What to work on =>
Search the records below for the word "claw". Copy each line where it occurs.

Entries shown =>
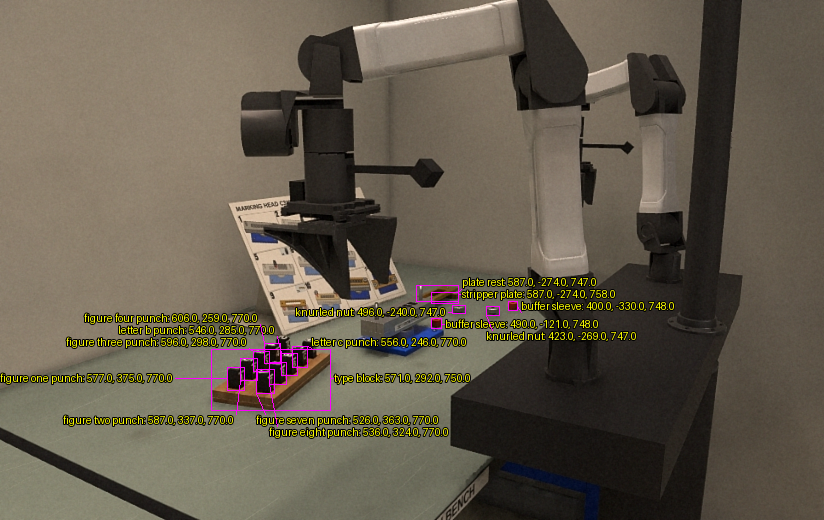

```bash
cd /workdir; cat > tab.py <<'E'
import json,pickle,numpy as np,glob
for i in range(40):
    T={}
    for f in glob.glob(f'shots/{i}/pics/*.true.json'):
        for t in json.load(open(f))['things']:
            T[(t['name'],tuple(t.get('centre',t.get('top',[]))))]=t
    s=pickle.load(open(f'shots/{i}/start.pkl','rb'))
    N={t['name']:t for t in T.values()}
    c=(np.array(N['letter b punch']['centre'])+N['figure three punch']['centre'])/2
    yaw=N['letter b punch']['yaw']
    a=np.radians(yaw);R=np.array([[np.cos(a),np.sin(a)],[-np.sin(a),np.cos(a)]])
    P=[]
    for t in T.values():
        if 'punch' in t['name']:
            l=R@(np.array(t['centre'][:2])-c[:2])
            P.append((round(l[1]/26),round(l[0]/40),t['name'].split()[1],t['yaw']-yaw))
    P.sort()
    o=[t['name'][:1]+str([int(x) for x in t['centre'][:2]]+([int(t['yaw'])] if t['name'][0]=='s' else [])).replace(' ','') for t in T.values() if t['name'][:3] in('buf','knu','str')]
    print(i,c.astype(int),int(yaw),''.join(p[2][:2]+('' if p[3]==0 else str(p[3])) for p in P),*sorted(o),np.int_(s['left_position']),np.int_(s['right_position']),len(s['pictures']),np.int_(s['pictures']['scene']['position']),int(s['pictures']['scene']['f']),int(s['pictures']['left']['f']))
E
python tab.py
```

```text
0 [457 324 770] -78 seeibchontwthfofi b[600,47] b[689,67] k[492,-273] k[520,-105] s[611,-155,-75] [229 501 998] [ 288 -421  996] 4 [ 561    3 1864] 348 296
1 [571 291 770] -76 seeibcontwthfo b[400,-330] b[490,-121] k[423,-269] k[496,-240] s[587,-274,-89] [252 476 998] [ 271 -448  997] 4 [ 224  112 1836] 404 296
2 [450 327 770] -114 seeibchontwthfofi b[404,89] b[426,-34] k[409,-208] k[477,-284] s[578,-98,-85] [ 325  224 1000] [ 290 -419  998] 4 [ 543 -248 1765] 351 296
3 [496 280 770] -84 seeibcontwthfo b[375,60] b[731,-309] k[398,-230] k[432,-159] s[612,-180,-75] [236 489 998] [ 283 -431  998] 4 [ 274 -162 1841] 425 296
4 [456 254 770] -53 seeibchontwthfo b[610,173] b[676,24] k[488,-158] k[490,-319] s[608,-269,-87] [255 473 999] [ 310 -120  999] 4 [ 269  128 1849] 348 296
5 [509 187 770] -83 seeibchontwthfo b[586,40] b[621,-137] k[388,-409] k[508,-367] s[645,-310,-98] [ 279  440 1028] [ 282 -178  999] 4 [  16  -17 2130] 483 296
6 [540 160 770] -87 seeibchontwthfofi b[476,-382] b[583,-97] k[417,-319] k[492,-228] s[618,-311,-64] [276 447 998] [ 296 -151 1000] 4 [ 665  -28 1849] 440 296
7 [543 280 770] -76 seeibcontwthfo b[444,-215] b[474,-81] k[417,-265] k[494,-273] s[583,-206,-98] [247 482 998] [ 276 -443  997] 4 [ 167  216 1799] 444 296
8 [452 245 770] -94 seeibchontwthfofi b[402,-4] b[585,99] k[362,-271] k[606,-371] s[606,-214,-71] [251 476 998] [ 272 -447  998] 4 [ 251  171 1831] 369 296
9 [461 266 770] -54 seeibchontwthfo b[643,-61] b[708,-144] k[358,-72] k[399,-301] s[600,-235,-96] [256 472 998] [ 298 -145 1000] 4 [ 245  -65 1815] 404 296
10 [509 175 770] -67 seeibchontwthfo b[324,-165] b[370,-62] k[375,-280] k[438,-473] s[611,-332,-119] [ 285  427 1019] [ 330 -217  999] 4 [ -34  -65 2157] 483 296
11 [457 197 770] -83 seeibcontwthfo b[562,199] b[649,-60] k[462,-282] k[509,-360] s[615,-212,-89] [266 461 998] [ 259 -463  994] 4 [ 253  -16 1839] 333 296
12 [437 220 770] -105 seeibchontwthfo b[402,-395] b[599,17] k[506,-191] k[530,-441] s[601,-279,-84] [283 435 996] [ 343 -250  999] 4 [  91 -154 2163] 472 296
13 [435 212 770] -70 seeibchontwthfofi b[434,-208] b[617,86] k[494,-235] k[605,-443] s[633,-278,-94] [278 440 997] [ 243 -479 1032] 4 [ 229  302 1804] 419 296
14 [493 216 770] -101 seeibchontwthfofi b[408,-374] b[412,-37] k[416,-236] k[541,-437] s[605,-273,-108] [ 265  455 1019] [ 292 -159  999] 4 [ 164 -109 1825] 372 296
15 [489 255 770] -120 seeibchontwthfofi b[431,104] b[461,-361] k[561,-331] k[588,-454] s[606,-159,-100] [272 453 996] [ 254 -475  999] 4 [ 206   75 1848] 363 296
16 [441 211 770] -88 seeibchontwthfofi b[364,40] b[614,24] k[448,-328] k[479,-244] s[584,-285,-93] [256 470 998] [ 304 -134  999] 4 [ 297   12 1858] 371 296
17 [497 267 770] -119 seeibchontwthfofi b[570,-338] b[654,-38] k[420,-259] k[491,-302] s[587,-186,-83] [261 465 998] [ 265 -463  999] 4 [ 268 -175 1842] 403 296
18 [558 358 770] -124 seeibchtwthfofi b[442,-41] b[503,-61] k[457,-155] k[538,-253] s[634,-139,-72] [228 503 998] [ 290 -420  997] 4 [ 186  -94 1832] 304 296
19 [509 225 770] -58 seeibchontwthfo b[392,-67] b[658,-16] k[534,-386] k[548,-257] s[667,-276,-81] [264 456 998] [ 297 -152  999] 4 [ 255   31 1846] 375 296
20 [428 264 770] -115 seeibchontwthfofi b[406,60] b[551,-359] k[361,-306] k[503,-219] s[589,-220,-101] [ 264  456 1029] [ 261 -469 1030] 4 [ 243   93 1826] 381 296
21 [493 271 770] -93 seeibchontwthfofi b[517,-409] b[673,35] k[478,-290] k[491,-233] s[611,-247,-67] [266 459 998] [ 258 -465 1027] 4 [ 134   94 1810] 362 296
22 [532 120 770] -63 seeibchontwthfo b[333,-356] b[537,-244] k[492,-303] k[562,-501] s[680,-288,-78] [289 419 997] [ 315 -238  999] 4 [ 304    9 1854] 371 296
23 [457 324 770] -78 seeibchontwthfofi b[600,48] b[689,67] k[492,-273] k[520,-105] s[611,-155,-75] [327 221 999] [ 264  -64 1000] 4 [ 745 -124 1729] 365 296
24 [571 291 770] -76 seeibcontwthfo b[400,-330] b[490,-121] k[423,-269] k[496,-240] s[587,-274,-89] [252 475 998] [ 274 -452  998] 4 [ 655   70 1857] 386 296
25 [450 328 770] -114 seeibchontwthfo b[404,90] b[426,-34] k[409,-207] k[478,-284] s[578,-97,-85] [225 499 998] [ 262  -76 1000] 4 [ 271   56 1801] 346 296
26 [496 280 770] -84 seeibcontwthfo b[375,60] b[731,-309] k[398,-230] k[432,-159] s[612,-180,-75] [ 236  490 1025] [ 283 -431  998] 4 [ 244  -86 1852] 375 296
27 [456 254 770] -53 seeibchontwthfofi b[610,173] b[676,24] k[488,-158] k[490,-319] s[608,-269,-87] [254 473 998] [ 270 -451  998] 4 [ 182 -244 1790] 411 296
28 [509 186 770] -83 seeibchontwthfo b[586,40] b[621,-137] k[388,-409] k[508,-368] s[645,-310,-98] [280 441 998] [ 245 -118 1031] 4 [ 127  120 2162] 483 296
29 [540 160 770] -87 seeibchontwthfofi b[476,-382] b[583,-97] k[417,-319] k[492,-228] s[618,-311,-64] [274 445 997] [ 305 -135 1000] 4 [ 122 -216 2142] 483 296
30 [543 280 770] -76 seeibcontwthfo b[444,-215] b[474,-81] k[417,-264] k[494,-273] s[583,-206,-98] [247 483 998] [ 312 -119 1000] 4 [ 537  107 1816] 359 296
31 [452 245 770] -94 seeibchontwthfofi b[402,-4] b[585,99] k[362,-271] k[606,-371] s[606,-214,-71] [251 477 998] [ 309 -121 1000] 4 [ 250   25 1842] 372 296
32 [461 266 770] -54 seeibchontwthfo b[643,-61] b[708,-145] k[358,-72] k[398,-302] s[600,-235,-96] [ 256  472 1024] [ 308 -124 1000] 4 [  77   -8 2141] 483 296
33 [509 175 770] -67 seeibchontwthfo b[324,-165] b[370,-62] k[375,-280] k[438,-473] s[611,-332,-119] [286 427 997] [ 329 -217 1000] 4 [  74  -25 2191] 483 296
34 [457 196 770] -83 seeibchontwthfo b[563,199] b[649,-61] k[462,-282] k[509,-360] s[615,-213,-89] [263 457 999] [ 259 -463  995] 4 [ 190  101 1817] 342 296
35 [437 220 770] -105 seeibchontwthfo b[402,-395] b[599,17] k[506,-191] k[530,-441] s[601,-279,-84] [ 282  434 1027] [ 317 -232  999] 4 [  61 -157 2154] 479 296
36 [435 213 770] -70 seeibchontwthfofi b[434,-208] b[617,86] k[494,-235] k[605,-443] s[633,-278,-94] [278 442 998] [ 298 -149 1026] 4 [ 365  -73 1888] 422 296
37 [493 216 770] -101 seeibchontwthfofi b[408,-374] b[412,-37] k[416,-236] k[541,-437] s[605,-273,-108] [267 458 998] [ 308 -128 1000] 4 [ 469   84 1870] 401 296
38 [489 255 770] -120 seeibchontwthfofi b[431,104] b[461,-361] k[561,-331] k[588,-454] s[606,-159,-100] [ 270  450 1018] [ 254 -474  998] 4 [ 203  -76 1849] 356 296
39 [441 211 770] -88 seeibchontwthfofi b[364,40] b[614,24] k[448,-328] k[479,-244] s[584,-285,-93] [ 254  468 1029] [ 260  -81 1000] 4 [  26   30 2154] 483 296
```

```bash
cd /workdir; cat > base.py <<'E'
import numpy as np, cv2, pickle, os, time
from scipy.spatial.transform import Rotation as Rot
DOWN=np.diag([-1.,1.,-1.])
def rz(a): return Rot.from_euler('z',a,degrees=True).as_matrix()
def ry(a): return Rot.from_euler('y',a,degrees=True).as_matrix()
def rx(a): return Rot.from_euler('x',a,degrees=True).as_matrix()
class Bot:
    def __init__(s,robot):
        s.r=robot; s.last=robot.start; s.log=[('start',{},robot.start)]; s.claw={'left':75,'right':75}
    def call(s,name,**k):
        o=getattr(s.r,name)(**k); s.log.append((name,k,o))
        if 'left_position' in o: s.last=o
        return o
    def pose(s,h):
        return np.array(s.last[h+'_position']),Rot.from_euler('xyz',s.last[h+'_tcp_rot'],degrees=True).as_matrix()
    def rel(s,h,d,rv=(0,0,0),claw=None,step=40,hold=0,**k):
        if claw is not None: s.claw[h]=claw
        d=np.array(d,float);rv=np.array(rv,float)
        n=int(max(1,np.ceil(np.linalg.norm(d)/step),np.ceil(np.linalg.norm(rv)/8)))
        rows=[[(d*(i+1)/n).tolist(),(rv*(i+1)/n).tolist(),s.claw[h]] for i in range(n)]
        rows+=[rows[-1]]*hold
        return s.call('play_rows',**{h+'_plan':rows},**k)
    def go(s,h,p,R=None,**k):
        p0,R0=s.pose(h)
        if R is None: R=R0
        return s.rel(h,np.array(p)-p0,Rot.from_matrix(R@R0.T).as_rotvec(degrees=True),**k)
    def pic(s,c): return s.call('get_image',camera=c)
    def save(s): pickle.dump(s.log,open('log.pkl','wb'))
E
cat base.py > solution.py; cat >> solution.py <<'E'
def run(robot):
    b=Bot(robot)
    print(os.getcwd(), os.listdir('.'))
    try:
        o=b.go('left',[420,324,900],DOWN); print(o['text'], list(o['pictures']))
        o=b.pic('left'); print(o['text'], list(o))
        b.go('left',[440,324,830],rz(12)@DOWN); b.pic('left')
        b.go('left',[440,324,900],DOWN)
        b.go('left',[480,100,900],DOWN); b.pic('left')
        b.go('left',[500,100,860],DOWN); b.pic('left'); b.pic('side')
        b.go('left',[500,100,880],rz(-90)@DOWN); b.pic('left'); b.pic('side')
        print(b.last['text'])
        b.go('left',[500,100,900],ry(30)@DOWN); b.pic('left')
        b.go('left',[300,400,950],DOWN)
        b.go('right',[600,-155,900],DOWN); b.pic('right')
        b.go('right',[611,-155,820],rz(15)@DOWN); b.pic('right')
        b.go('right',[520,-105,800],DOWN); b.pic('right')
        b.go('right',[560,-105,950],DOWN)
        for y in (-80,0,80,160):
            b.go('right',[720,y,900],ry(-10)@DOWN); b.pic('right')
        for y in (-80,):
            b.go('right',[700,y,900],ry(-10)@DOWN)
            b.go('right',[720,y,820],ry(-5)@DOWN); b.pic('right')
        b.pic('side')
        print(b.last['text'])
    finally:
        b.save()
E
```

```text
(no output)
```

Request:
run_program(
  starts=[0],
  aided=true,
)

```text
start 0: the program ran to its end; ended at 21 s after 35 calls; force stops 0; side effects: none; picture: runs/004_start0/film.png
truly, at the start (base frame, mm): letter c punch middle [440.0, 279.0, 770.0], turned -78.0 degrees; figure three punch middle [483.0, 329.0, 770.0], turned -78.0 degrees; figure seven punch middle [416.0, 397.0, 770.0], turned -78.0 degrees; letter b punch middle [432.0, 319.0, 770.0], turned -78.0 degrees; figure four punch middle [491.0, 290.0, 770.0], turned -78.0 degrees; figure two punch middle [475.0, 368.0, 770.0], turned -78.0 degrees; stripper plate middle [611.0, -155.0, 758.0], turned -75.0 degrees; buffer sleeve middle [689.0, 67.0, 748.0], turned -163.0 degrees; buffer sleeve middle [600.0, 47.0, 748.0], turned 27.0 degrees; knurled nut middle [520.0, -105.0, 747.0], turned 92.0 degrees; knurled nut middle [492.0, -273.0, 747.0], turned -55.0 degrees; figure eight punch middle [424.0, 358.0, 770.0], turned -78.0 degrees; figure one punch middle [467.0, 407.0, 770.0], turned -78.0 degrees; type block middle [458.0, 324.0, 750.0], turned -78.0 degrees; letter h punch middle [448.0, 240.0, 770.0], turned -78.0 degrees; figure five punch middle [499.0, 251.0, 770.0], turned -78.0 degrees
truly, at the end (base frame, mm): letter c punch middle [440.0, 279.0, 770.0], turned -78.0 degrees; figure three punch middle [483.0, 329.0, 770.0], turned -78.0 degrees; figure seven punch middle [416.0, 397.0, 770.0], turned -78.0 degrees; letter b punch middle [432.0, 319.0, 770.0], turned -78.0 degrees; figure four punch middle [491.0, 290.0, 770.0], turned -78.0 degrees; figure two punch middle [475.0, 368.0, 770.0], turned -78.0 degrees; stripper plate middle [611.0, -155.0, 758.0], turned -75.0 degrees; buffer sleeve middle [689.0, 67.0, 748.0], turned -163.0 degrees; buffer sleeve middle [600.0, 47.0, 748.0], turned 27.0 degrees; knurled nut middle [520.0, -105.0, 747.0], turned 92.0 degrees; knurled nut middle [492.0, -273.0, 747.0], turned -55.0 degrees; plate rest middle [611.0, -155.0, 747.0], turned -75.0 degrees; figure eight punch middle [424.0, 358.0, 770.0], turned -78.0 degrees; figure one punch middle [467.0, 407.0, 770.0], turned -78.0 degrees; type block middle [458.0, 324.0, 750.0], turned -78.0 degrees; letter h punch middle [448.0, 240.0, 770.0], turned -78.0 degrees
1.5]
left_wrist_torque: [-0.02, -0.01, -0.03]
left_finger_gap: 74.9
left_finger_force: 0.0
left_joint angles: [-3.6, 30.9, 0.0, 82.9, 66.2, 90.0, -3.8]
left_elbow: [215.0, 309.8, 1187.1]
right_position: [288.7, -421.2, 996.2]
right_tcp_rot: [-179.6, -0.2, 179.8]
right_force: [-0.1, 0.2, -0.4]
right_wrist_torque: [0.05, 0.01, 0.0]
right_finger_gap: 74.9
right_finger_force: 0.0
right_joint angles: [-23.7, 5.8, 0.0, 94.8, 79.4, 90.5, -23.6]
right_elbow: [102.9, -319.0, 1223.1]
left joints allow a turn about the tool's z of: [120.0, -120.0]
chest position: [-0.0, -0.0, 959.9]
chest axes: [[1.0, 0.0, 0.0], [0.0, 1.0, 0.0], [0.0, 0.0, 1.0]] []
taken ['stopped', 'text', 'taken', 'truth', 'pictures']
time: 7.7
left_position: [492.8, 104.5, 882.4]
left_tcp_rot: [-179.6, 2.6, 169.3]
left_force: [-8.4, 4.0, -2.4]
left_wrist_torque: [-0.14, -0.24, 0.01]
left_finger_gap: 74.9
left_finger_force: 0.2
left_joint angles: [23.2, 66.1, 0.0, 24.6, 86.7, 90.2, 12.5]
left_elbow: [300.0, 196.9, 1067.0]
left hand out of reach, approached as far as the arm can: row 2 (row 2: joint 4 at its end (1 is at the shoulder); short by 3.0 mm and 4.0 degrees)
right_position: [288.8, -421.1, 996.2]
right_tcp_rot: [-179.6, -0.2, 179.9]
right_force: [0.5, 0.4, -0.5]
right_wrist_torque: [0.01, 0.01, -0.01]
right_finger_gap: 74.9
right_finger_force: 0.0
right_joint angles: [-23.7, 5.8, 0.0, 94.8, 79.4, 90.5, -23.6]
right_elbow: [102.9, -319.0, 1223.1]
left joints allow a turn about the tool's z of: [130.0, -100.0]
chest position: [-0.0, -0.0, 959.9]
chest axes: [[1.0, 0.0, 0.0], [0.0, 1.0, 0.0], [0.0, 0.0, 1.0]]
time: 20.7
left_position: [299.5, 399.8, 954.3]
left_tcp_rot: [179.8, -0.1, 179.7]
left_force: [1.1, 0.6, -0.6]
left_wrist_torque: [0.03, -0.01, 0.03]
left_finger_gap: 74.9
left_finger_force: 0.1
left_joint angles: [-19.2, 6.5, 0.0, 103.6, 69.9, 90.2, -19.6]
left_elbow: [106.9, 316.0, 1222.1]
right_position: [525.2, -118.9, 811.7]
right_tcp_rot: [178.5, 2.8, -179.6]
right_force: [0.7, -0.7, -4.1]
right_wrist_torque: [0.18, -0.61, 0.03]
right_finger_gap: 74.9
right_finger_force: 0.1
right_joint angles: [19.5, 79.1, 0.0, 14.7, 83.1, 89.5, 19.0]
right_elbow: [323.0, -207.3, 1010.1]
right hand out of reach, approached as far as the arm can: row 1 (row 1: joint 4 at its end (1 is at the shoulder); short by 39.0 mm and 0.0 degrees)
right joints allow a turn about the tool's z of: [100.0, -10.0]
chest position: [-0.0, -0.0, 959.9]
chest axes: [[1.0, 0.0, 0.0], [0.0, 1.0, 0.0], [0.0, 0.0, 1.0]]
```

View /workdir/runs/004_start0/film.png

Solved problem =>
        s.r=robot; s.last=robot.start; s.log=[('start',{},robot.start)]; s.claw={'left':75,'right':75}
    def rel(s,h,d,rv=(0,0,0),claw=None,step=40,hold=0,**k):
        if claw is not None: s.claw[h]=claw
        rows=[[(d*(i+1)/n).tolist(),(rv*(i+1)/n).tolist(),s.claw[h]] for i in range(n)]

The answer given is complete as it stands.